I'd like to add to this
1) Zagros - you're entirely right regarding Constantinople, but there is Georgia to consider. They could enter from the north, and whilst I doubt they could conquer Persia (go them for trying though), they could set up a strong frontier, or Roman-allied buffer state in the north west that Georgia and Consantinople can support to prevent a Persia secure enough to march west. Short of a strong ally helping Persia break that client.
Honestly it is 100% plausible for Georgia to conquor Iran and become the new Persian polity. At least until the Muslims throw them out.
The Safavids conquered Iran from a power base right where the Georgians are which was both smaller and not held for nearly as long. They too were foreign invaders (Turks) with a different religion (Shia) but were able to manage the creation of a new Persian polity. The differences are more extreme, however, as Turkic peoples had ruled in Iran since the Seljuks and the difference between Shia and Sunni is less than Orthodox Christian and Sunni, but there is some historical precedent that as state geographically situated where Georgia is could conquor Iran.
It is unlikely to occur, however, for the reasons listed above but it would not be difficult for the Georgians to break away the Azeris as far south as Tabriz from the Persians and act as a suitable threat to the Iranian Plateau to keep Persia either A) Cowed or B) Similar to French Revanchism for the return of Alsace-Lorraine.
2) Caliph. I'm curious as to whether you think the Caliph could become a Civil office inside the Empire (note: not explicitly an Imperial Office). Perhaps as a method to assist in keeping the peace if the Romans did take a lot of Muslim territory. A Caliph in Constantinople responsible for keeping the peace could be a savvy move.
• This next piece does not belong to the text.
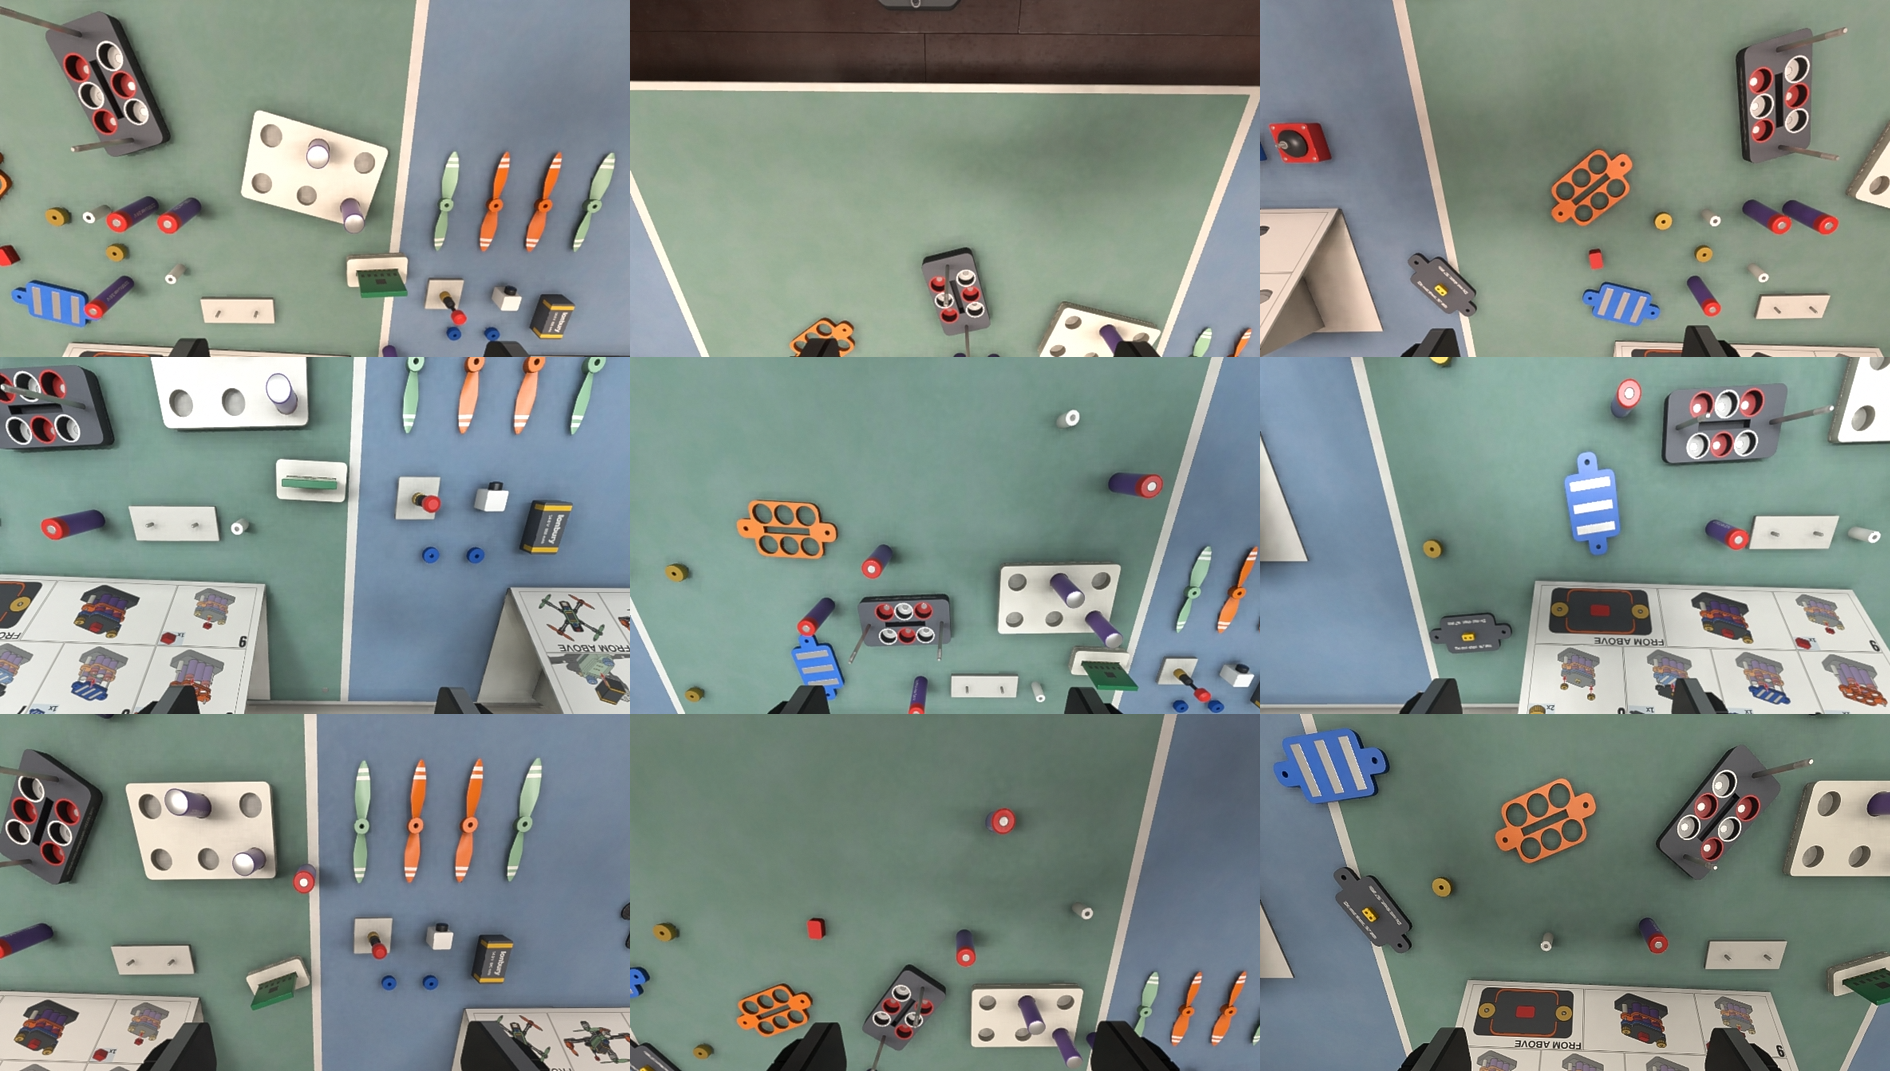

I think a Caliph would not be considered legitimate if it was not an independent entity. However, the Mamluk Sultans
were able to do that for the Abbasid Caliphs who they kept as puppets in Cairo. But Sunnis keeping Sunni puppet Caliphs would be different from a Caliph under control of an Orthodox Christian Roman Emperor.
Your proposal would work better not so much for a Caliph but more along the lines of an analogue to the OTL Ottoman offices for the religious minorities in the Empire as part of the
millet system. The Hakham Bashi of Constantinople was considered the overall religious head of the Jews within the empire, the Ecumenical Patriach the head of Orthodox Christians, and the Armenian Patriarch of Constantinople the head of Oriental Christians. Each one had broad reaching ability to legislate for justice while Muslims were overseen by the Grand Mufti of Constantinople who served at the pleasure of the Ottoman Emperor as Caliph.
The Romans could have a Grand Mufti fill the role you describe and probably already do somewhere but the office would need to be formalized to become part of the Roman administrative apparatus. The only way to ensure peaceable relations with minority religious communities, per historic precedent, is to not interfere with their religious law (Christian Canon, Islamic Sharia, Jewish Halakha, etc.) and let them legislate for themselves. People just don't like having values imposed on them. Personally given the antagonism the Romans have towards their Islamic populations I don't think they would be willing to formally allow that sort of legal concession and would prefer to keep everything state controlled no matter how much the Muslims may complain about their religious law being violated. Orthodox communities will likely complain just as much as Catholics did IOTL when canon law was violated but that won't stop the Romans from trying to keep state control of the courts. If they won't grant legal autonomy to the Greek Orthodox Church, they won't grant it to the Muslims.
3) Marib. This needs to be rebuilt. I wonder how effective a swathe of monsoon dams would be for Roman rule in Arabia. On one hand it'd help the locals and create new population centres, but would it cause immigration from elsewhere in the Empire that could lead to conflict?
Funnily enough the dam wasn't rebuilt until the 1980s I think, and by one of the tribes forced to Emigrate due to the collapse of the Yemeni water system. Again I think.
It'd be possible to rebuild it and increase local agricultural potential and this economic value of the territory but the social outcome of it would be more up to B444's narrative desire. Large migrations of Heartlanders to the region is possible but right now would be unlikely, as the depopulated Levant is much closer to home.
Something that could be more interesting to the Romans is to leverage their high capital and soft power resources to rebuild the dam, and other pieces of local infrastructure, as a sort of foreign aid package/bribe. There is potential to retain ownership of said infrastructure for a joint-stock company of some sort in Constantinople similar to the Suez Canal Company of OTL which could pull incomes from Arabia to Constantinople. Foreign ownership of a vital piece of local infrastructure could force locals to tow the Roman line politically, assuming they even bother letting the Romans keep ownership and don't just nationalize the thing. Threat of Roman reprisal would prevent it, as was the case for most foreign-owned assets that were nationalized IOTL, but only so long as that threat is high and the need to nationalize low. It could also breed unnecessary antagonism so the pros and cons would have to be weighted by whoever decides to take up the challenge of rebuilding the extensive and sophisticated network of dams and irrigation that characterized pre-Islamic Yemen.